I’ve been looking at the debate around Ertugrul and the culture wars it’s generated and I have a few thoughts about them, which I decided to put down. So, thread... 👉🏾
The current frenzy over Ertugrul reminds me of when foreign dubbed dramas first began airing on Pak TV channels. We all know about the Turkish Ishq-e-Mamnoon. But there were a couple of Latin American serials that also began airing at around the same time, I forget their names.
I didn’t watch dramas much (I hardly do still) but I did want to know what people were watching and why. At the time, we had a couple of live-in nannies (sisters) who were big on dramas. They were my main source of information on what was going on in the field, what they liked..>
...and what they didn’t. So one day I walk in from work and they are glued as usual to the TV. I ask them what they’re watching and they tell me ‘Bhai koyi naye Arabi dramay aa rahay hain.’ I’m intrigued so I stop to watch for a bit. Now, it must be recalled that before...>
...these dramas came on, most pundits had declared that dubbed dramas would simply not work in Pakistan, bec of the whole issue of lip sync /cultural differences etc. (In fact, one story I heard later was that one media head had been offered the Turkish serial which later ran...>
...as Mera Sultan on Geo, at a ridiculous throwaway price years earlier. But his marketing people dissuaded him from buying it bec they told him a dubbed show just would not work.)

In any case, I’m standing there watching the ‘Arabic serial’ with my office bag still in my ...>
...hand, and it soon becomes apparent to me that what we’re watching is no Arab production. It’s got blonde goris in miniskirts and plunging necklines (blurred out by the channel) and a bunch of other culturally specific things that make it obvious it’s a Latin American...>
...soap. So I tell the sisters that this is no Arab drama, that it’s from South America though I can’t place from which country, perhaps Mexico, perhaps Venezuela, I don’t know.

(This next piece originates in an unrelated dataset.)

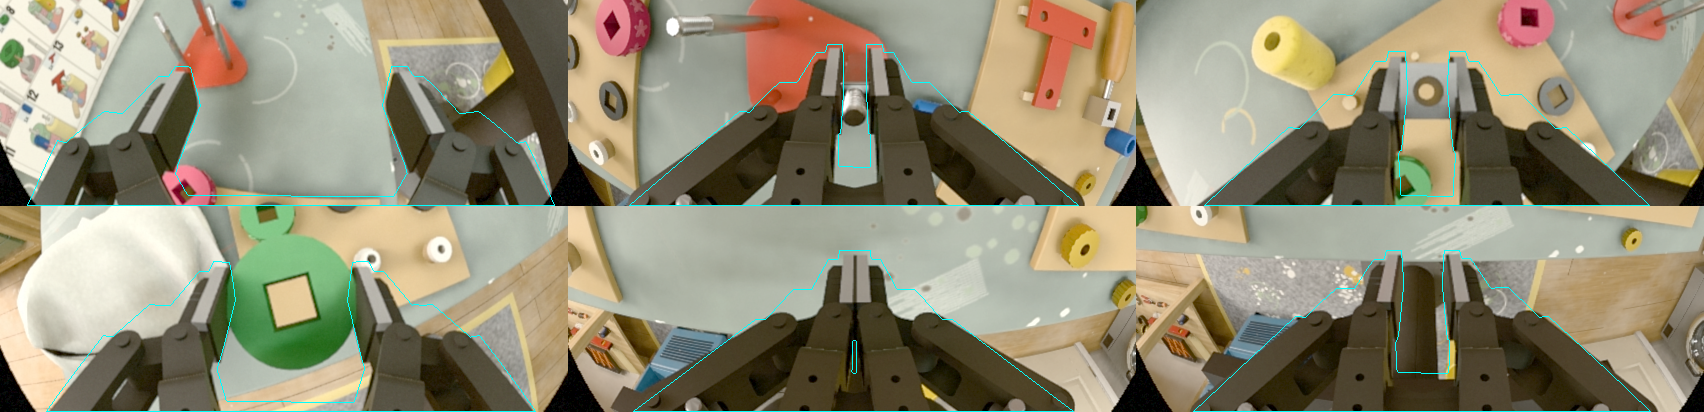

The reaction of one of the sisters to this news has stayed with me all these years. With a look...>
...of confusion, she asks me: ‘Bhai, woh bhi Urdu boltay hain??’

For a while I did not know what to say. 😐

Consider, what all this question implied:
1) That the dubbing/ lip sync being out made absolutely no diff to her (so much for technical finesse being important to the...>
...average TV drama viewer.)
2. She assumed Arabs could speak Urdu, prob bec ‘Woh tau apnay hain, Mussalmaan hain’)
3. All Muslims can speak Urdu
4. If someone spoke Urdu on TV, it did not matter whether they looked very different (a point borne out by the success of Korean...>
...dramas later.)

So, to take nothing away from the wild popularity of Ertugrul in Pak, the reality of the matter is it tells you more about Pakistan - suppressed desires, confusion, megalomania and simultaneously its paranoia - than Turkish history or its production values.